Por outro lado, há de se considerar a questão da Lava Jato. A operação pode ser vista por dois lados: o lado que recuperou os bilionários desvios dos recursos subtraídos dos cofres públicos roubados através de acordos multilaterais entre o poder político e empresas privadas, e as sequelas que restaram.

No rol das sequelas devemos considerar o ódio das categorias políticas e de pessoas punidas pela Lava Jato, e o desmonte em massa de empreiteiras que faliram e tiveram que desempregar milhões, que de uma hora para outra amanheceram sem emprego, pagando o preço de uma manobra da qual tiveram culpa alguma.

O processo da democracia pelo avesso terminou afunilando entre duas opções: ou o eleitor iria premiar o PT passando por cima do que foi denominado de “maior escândalo da nação”, ou iria optar pelo antipetismo qualquer que fosse o rosto do antipetista…

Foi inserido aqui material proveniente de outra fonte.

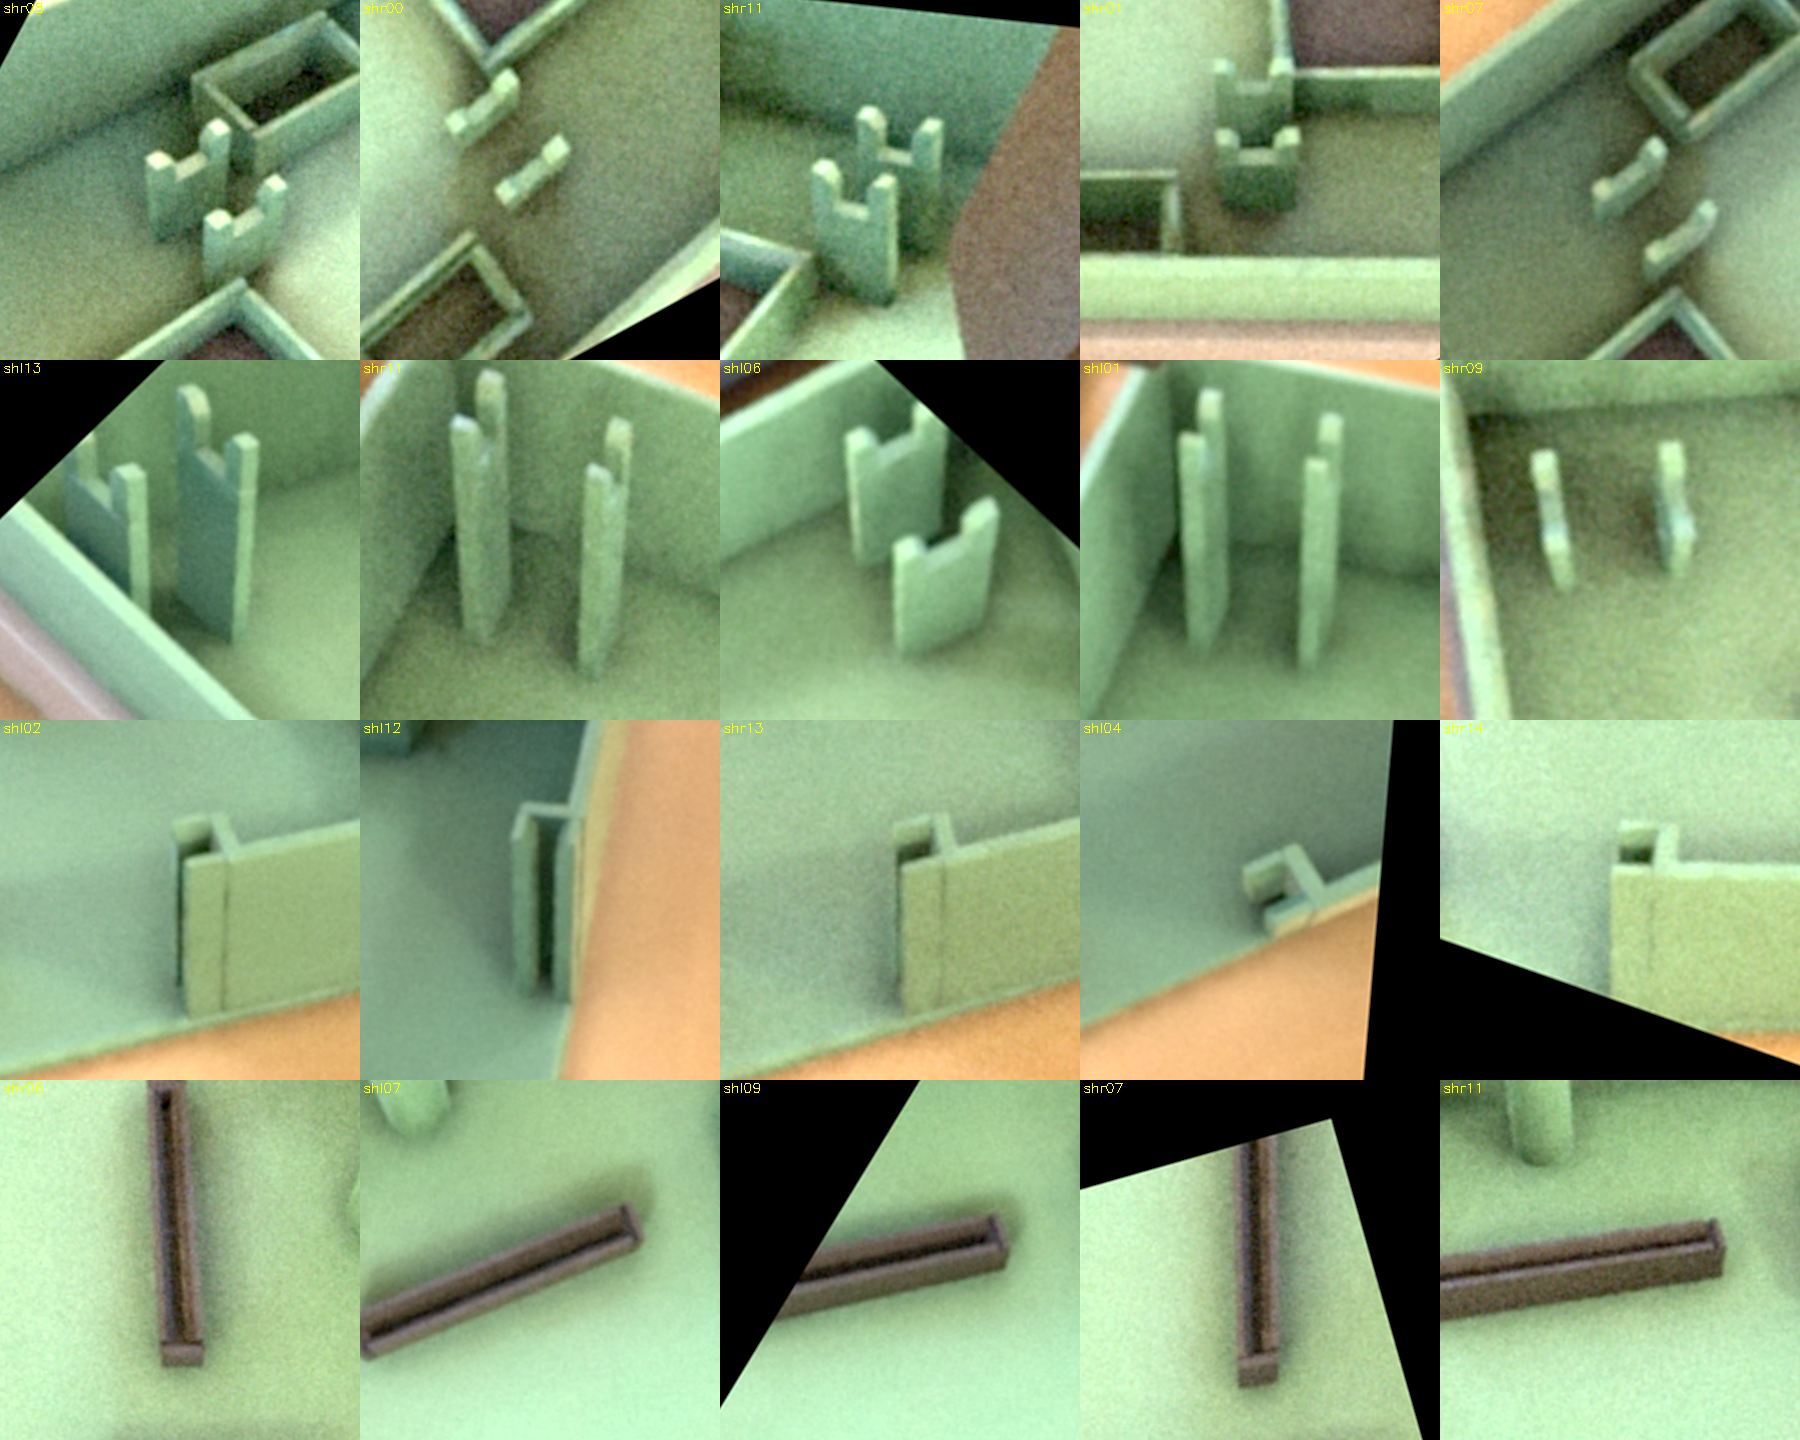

Admite-se que, como tudo na vida, a Lava Jato tem duas faces. Uma positiva, na medida da moralização no trato do dinheiro público, e outra negativa na medida do súbito desaquecimento da economia. É uma espécie de quimioterapia na estrutura da máquina brasileira. O remédio cura, mas maltrata o paciente.

Lula, Dilma, Temer e Bolsonaro são meras representações de uma peça shakespeariana focada num imaginário remendo de país chamado Brasil. Uma nação cujo povo pratica a democracia pelo avesso pois seus eleitos sempre contribuem para piorar as condições sociais e econômicas da nação.

Há séculos que a pobreza e a escravidão perduram em regiões como a do Nordeste onde reinam políticos ricos e privilegiados cercados pela doença, pelo analfabetismo, pela fome nas ruas, e a violência e a miséria nas periferias.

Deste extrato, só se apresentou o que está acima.